Member of the Council of States (Switzerland)
- Incumbent
- Assumed office 30 November 2015
- Constituency: Canton of Lucerne

Personal details
- Born: Damian Müller 25 October 1984 (age 41) Ermensee, Lucerne, Switzerland
- Party: The Liberals

= Damian Müller =

Swiss politician (born 1984)

Damian Müller (/mullər/; mueller; born 25 October 1984) is a Swiss businessman, consultant and politician. He currently serves as a member of the Council of States (Switzerland) for The Liberals since 2015. In 2023, he is seeking his third term, in the position. He previously served on the Cantonal Council of Lucerne from 2011 to 2015.

== Early life and education ==
Müller was born and raised in Ermensee where he also attended local schools. His parents, Ernst and Gaby Müller, operated Elektro Müller AG in Hitzkirch, an electrician company. He completed a commercial apprenticeship. Since his early youth he engaged in equestrian sports and currently is often active as speaker at horse related events in entire Switzerland. He completed a certificate in Public Relations (eidgenössischer Fachausweis). He is fluent in English and French.

== Career ==
After completing his apprenticeship, Müller worked as a Sales Manager in the Scandinavia and Eastern Europe division, of a trading company. Until 2016, he was an executive for key clients and external sales for Valora in Neuenhof. He is currently employed part-time besides his activities in the Swiss legislature as a senior public affairs consultant at Mobiliar, a Swiss insurance concern.

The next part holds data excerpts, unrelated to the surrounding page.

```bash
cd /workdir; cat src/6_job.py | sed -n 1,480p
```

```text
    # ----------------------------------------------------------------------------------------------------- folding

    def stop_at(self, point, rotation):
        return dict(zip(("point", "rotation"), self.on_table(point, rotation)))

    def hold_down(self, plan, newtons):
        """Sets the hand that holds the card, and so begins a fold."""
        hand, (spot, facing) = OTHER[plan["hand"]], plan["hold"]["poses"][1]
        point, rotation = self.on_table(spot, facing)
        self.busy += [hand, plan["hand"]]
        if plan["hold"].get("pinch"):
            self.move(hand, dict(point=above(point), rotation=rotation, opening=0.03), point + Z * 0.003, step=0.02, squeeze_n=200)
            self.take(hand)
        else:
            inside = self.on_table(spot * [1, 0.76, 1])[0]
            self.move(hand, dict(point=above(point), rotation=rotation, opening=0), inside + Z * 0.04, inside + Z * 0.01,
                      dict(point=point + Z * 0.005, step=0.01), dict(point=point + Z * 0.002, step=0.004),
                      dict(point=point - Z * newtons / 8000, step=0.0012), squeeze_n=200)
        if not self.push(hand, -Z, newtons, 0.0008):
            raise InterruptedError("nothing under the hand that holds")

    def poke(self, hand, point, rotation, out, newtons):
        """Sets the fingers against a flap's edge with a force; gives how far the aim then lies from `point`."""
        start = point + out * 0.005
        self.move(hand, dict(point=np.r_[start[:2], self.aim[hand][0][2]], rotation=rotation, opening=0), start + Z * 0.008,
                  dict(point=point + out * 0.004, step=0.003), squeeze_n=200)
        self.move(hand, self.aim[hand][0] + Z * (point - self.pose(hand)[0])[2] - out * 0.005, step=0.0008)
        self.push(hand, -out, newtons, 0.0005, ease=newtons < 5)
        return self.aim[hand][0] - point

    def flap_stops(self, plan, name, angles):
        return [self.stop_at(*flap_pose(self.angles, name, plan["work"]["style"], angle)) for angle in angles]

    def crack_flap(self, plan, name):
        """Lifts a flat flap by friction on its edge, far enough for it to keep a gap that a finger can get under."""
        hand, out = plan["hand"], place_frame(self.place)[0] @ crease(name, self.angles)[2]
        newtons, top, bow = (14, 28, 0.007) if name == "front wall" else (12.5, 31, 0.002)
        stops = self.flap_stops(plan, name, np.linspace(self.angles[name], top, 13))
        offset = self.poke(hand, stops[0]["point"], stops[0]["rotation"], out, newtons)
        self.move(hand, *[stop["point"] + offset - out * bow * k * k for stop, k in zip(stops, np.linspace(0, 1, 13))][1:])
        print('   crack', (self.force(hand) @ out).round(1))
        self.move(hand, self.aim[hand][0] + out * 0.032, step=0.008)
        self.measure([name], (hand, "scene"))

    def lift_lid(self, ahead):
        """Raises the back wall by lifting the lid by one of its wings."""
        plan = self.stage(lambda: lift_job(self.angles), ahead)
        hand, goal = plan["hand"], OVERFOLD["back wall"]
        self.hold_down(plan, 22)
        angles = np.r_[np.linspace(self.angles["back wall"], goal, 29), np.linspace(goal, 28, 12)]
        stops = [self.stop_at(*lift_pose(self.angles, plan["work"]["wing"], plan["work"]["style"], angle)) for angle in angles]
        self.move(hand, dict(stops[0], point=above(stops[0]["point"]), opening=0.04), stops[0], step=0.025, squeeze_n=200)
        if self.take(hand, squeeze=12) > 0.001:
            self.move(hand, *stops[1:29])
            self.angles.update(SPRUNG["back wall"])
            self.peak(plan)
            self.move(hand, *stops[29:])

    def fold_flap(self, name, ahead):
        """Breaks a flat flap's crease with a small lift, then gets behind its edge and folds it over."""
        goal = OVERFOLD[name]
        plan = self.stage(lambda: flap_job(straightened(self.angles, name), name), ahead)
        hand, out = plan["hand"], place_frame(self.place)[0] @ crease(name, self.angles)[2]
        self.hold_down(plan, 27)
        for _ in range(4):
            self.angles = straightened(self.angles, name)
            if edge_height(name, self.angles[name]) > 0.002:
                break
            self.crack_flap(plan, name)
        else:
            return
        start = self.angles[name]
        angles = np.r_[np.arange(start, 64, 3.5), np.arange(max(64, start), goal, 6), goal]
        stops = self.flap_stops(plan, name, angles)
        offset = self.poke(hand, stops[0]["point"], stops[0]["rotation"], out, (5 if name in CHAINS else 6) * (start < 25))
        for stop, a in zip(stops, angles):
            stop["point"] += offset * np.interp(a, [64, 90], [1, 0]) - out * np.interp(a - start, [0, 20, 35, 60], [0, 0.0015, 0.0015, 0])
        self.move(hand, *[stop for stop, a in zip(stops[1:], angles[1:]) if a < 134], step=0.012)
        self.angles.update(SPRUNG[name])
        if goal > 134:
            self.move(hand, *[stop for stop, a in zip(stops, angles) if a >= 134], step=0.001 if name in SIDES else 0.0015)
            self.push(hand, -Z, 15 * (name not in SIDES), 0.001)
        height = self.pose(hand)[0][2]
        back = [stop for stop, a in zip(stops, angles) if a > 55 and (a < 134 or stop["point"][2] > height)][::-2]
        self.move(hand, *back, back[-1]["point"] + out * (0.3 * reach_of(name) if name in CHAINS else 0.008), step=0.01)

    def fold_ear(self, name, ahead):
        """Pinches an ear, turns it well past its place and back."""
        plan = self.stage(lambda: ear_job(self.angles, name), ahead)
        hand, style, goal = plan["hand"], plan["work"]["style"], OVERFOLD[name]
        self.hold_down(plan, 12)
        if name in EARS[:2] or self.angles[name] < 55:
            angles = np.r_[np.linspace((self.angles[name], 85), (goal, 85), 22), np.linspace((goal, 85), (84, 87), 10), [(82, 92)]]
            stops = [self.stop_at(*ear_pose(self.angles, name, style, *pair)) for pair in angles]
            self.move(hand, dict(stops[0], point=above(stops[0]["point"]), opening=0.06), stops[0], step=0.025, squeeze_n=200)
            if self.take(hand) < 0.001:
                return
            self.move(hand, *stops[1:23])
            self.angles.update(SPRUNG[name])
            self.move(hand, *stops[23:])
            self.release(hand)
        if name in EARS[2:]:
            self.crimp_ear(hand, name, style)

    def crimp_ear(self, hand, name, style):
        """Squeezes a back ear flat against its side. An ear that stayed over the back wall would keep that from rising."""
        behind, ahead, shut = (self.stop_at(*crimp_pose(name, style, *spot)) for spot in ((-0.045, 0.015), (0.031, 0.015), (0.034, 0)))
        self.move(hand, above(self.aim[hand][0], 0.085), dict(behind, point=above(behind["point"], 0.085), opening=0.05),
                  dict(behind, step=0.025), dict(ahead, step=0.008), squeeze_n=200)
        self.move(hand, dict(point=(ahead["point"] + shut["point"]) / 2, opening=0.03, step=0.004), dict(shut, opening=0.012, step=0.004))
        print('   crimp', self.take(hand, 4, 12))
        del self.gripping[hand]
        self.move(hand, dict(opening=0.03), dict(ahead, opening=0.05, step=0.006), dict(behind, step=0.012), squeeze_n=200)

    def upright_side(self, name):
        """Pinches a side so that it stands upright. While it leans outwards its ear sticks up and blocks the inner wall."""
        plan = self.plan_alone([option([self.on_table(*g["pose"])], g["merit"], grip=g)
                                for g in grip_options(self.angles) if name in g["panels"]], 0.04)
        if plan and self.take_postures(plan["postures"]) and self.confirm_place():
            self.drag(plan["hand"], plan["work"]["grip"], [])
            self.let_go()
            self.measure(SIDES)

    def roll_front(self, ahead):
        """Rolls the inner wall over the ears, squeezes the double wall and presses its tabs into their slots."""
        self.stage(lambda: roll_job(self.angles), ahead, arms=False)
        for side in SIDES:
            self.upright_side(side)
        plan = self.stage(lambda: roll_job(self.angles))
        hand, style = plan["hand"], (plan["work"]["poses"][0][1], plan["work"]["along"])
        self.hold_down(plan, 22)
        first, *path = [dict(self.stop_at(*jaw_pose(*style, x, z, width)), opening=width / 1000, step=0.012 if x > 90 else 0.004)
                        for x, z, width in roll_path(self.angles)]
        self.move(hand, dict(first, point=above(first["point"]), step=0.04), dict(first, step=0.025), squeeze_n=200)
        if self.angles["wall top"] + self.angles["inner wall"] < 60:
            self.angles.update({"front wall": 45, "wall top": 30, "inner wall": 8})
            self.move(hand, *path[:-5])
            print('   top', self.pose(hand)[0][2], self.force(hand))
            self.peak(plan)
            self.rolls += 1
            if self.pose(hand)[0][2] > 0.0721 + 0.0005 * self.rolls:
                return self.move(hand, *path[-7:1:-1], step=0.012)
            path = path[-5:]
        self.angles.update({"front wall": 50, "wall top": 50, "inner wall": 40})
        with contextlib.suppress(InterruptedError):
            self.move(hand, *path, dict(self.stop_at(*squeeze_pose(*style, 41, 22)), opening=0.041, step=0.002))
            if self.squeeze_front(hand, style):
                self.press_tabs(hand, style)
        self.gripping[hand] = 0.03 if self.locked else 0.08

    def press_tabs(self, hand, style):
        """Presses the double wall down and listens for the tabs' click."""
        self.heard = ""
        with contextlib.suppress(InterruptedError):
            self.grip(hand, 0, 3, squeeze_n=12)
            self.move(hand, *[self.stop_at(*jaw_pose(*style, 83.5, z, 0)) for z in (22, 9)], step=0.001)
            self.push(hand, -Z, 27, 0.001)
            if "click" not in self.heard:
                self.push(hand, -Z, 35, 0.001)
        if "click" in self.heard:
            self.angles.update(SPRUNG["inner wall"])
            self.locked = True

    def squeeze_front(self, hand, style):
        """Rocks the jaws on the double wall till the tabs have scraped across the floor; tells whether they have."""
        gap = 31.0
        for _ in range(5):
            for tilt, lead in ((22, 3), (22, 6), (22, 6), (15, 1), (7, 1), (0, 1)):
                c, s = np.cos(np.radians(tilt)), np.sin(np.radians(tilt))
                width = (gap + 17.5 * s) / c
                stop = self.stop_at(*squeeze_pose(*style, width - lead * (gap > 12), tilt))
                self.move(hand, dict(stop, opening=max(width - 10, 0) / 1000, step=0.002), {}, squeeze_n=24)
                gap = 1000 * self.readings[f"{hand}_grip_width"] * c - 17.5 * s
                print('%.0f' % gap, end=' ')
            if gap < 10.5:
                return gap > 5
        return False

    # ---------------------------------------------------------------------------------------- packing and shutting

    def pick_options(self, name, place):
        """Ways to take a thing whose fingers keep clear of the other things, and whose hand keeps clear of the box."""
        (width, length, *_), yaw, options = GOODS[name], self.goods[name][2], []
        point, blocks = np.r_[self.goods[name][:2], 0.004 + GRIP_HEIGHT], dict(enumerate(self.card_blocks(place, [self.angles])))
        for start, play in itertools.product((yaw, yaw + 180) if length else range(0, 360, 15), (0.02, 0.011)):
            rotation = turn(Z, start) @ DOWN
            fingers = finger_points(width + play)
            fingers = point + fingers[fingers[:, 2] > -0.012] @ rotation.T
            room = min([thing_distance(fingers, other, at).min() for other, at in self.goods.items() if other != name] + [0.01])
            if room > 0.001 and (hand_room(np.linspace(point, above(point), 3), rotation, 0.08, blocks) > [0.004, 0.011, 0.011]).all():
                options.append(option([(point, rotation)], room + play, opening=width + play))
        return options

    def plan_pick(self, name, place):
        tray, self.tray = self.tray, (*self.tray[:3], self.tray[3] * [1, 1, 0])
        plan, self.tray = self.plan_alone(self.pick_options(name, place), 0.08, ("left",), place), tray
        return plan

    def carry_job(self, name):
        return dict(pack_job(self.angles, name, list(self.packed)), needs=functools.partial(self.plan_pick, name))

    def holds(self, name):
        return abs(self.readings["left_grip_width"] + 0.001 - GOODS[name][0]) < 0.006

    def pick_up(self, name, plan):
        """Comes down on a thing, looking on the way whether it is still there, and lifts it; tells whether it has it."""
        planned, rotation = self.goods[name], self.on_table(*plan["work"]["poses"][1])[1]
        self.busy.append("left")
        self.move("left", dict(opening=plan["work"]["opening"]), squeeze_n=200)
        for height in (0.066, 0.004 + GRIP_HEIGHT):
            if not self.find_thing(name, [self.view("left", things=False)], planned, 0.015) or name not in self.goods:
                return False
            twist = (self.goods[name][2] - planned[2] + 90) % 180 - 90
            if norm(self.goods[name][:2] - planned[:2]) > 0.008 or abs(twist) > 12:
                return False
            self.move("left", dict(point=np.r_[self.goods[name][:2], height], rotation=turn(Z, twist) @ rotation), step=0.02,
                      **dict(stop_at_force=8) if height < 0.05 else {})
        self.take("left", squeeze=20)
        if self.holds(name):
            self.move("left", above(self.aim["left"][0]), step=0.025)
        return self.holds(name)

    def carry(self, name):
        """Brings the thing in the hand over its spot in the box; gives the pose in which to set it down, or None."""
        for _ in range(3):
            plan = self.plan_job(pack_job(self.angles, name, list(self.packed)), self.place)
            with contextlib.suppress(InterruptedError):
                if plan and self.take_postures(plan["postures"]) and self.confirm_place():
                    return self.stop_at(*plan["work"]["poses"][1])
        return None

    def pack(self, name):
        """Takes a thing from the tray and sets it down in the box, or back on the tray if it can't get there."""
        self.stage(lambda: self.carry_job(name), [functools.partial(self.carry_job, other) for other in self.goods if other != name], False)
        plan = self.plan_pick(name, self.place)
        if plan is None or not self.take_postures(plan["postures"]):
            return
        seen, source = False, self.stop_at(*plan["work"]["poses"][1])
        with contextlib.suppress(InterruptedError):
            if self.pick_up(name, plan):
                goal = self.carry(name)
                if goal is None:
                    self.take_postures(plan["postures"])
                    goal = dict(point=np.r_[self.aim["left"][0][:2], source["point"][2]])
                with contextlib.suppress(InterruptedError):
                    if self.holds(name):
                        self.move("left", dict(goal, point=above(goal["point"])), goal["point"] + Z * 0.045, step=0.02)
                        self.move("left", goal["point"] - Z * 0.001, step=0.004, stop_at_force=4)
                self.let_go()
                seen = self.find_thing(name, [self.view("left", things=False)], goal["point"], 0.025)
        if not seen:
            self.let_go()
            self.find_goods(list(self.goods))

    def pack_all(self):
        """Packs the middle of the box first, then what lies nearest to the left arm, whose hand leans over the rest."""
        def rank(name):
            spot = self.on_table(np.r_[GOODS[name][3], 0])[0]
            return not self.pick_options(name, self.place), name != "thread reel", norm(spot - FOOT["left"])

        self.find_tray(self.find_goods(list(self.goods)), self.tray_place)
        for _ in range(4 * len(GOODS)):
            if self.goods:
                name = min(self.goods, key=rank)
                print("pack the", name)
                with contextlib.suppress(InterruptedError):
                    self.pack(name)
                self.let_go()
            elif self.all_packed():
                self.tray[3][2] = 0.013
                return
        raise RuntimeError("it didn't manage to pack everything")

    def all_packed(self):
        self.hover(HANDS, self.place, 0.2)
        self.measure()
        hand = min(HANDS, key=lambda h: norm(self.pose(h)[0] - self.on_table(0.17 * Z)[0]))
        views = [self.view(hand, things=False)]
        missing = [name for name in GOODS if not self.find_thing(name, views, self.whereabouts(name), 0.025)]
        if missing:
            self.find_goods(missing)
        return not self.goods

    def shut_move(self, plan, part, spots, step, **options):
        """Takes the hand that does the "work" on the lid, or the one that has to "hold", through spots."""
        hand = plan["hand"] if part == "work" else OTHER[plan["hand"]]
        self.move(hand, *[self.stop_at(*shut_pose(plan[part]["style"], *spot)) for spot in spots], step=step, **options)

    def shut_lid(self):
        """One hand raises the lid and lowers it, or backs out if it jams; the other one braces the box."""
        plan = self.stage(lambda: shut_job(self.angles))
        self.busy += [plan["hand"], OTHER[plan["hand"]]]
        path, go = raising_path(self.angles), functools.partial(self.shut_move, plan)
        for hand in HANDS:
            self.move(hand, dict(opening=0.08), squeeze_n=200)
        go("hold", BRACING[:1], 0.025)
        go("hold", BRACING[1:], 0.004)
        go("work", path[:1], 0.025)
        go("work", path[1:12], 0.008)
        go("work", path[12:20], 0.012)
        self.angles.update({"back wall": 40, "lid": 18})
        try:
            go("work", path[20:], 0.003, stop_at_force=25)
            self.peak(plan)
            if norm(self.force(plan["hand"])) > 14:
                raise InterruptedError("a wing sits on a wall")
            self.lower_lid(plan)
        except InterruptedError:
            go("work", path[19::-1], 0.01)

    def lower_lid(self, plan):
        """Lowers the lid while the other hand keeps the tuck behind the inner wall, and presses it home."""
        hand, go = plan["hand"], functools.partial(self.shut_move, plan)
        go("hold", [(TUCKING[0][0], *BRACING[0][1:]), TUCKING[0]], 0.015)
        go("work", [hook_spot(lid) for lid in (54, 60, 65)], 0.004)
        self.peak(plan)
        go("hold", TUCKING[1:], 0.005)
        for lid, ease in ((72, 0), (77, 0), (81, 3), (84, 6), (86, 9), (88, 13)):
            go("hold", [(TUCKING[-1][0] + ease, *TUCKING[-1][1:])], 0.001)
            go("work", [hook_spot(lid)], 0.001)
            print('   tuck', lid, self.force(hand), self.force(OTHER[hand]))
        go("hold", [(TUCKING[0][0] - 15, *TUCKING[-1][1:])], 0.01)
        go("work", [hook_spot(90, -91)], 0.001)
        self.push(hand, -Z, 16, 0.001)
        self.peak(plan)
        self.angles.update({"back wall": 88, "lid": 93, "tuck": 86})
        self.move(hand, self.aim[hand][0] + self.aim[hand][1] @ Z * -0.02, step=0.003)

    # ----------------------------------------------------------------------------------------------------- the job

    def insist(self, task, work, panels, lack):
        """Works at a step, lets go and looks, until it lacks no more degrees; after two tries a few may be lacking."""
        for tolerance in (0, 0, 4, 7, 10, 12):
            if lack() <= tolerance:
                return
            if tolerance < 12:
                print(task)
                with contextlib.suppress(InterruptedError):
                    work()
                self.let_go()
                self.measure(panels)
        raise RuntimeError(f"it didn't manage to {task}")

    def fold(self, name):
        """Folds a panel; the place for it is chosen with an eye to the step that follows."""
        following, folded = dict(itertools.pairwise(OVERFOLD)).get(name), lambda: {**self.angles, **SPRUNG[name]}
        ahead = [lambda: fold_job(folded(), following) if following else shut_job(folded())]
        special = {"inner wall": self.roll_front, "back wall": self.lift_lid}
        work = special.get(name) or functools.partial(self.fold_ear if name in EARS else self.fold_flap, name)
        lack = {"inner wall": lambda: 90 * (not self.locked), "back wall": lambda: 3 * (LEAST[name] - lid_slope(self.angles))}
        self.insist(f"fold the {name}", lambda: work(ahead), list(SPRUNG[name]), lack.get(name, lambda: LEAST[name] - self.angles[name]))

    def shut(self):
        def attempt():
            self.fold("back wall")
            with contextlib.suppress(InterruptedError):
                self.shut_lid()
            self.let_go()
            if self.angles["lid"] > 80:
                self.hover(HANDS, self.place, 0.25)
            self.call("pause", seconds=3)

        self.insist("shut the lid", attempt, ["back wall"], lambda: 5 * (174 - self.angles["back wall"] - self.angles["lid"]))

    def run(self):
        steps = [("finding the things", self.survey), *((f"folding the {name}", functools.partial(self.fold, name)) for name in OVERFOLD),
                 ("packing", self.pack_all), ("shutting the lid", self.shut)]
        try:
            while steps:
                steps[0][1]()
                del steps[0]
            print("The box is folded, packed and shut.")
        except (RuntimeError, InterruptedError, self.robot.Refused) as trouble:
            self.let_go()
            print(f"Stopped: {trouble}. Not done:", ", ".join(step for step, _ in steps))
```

Since 2022, Müller is the owner and managing consultant of Mü.Pa.Beratung GmbH, a public relations firm specialized in communications for associations, companies, authorities and individuals, for political questions and analysis.

== Politics ==
From 2001 to 2016 Damian Müller was on the board of the FDP Hitzkirch. In 2008, at the age of 24, he was elected president of the merging local FDP parties in Hitzkirch, Sulz, Hämikon, Müswangen, Retschwil, Gelfingen and Mosen. In 2011, Müller ran for Cantonal Council of Lucerne and was elected with the third-best result. Between 2012 and 2020 he took a seat on the executive board of The Liberals in Canton of Luzern.

Since 30 November 2015 he serves as a member of the Council of States (Switzerland). He was the youngest member to be elected in the position.